The problem with this, is that the animation is taking place over the post-flood landscape - so it's hardly a representation of how it might have been.
Amazing! I agree, the animation looks very conservative, but It looks like both limits of the animators and tools they were using. It just doesn't look 350 feet high at the point just before it spills over. It starts tapering from the start point but really I would think you would need to do a full simulationfrom the dam to that area to get a idea of what it would have looked like. Given the sheer size of that you might have a better chance if you made it much smaller and then rendered out that small section. That said, truly remarkable animation as is! Just from casually studying what it takes to render bodies of water, I can't even imagine how hard this would have been.
I'd love to see what more modern technology such as realtime raytracing and the newer tech that could simulate the actual head of the flood and the debris in it.
Dry falls started out not much different than a creek type of depression just uneven ground is all, and it spread big time really fast getting wider an deeper. Just softer soil.
the floods did carve out the falls but since you had dozens of floods sweeping through the area the position and shape of the falls changed. what we see today is the last "footprint" of the floods. if we had another additional flood sweep through dry falls would not look the same as it does toady.
It's cool and all, maybe could do a better job these days, but you're modeling the water flow off the current geological features which weren't there when these floods came. These floods supposedly carved out these features so I think it should look different, with an element of timelapse added in to show the force of the water and the erosion carving out the landscape until it looks like it does today. Maybe even include the water receding and drying up. No I'm not a programmer or anything but I do know they've come a long way with water simulations. It doesn't have to be as good as say the VFX in some movies that use that program, but it's a lot easier to do overall. It's a bit misleading though because it's based off current geological features.

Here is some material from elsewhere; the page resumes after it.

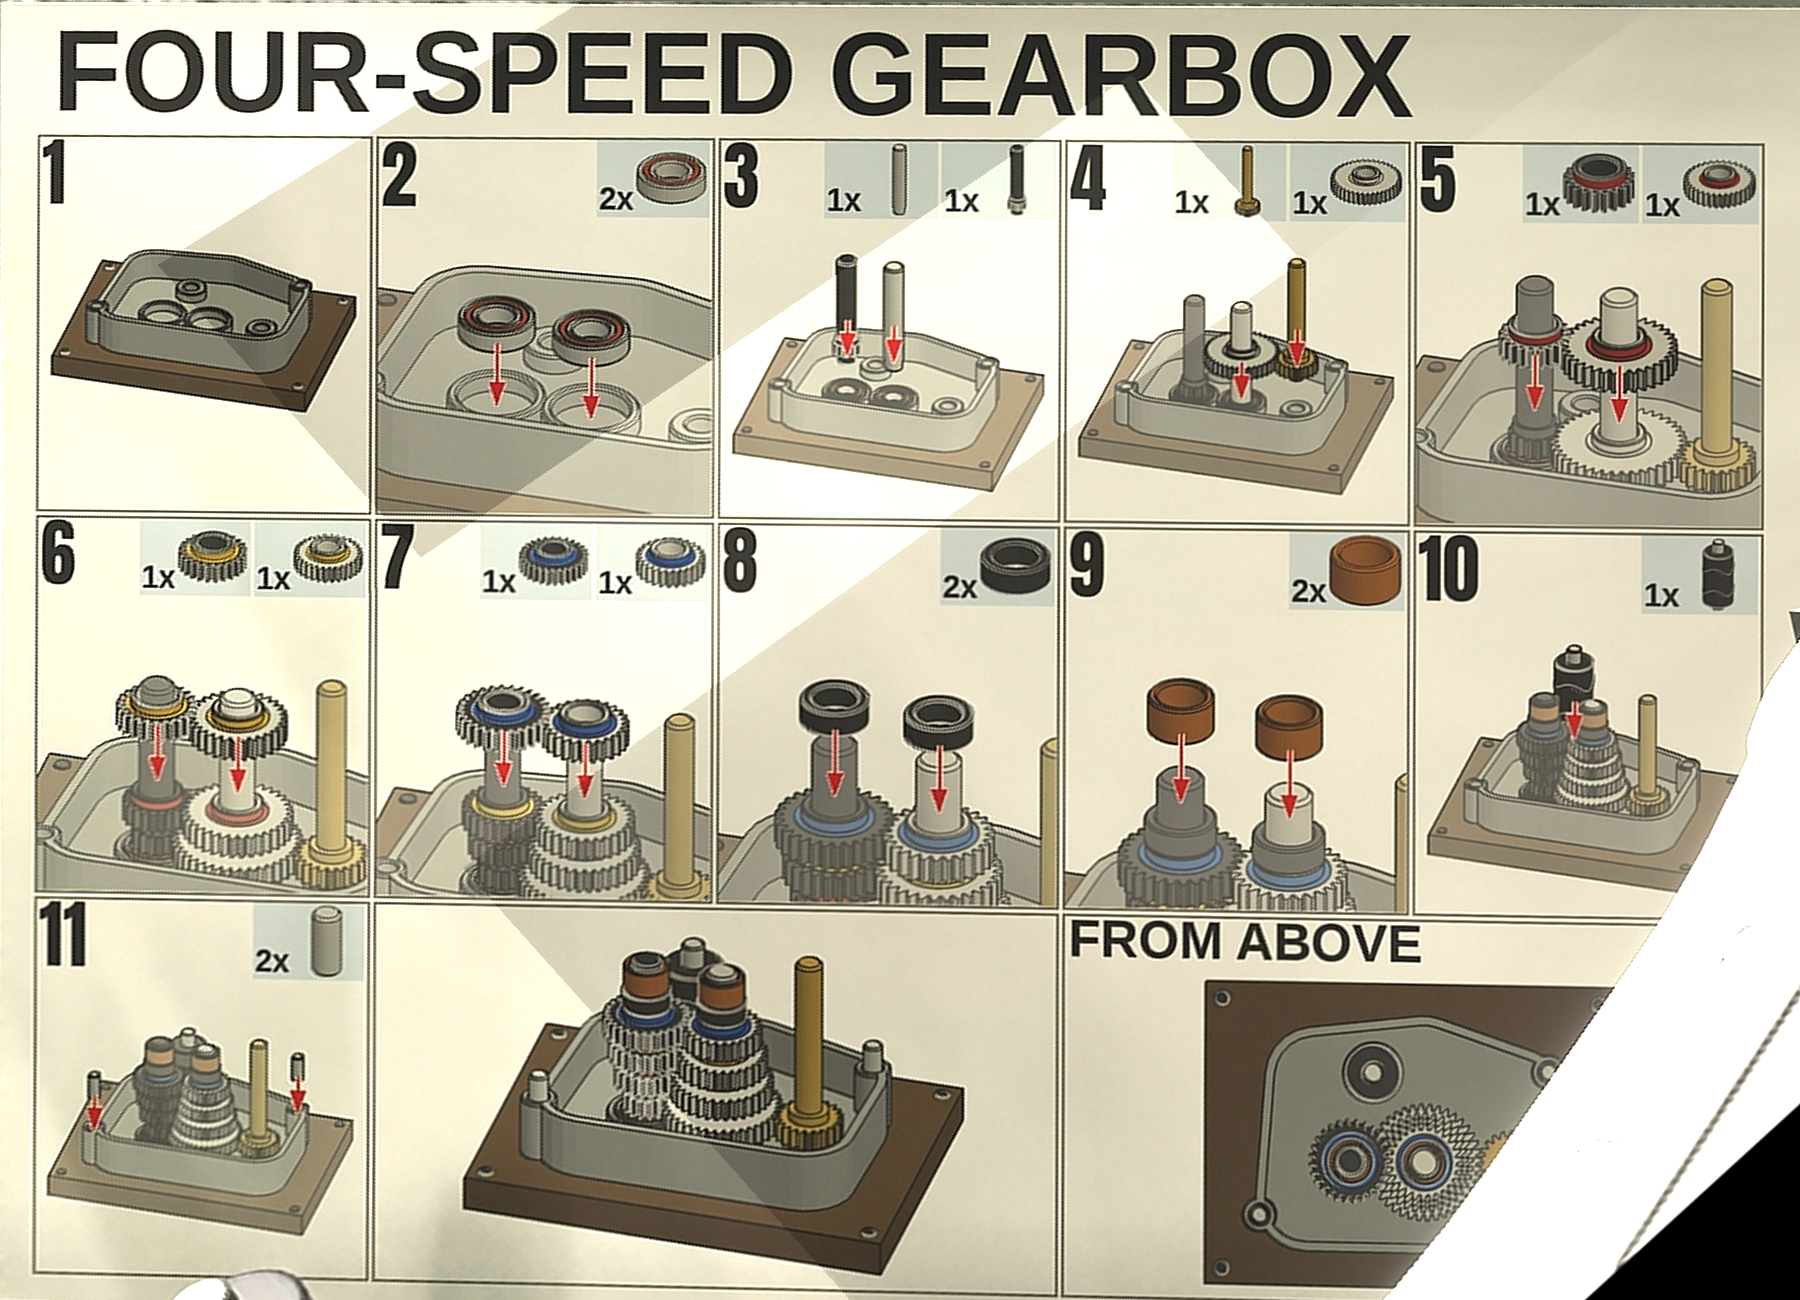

Ok, the animation is flawed from the beginning. The surface of the ground was relatively flat. The water surging down is what created the landscape. DUH!
Series of floods from the puny lake missoula my rear end. It was a comet impact and it happened in a few short months. Anyone saying otherwise has their head in the sand.
But that's not at all how it happened! The falls were not there until the flood remember? I must say it's a rather useless animation. Also you do not know if it was multiple floods! It may very well have been only one. Nobody knows.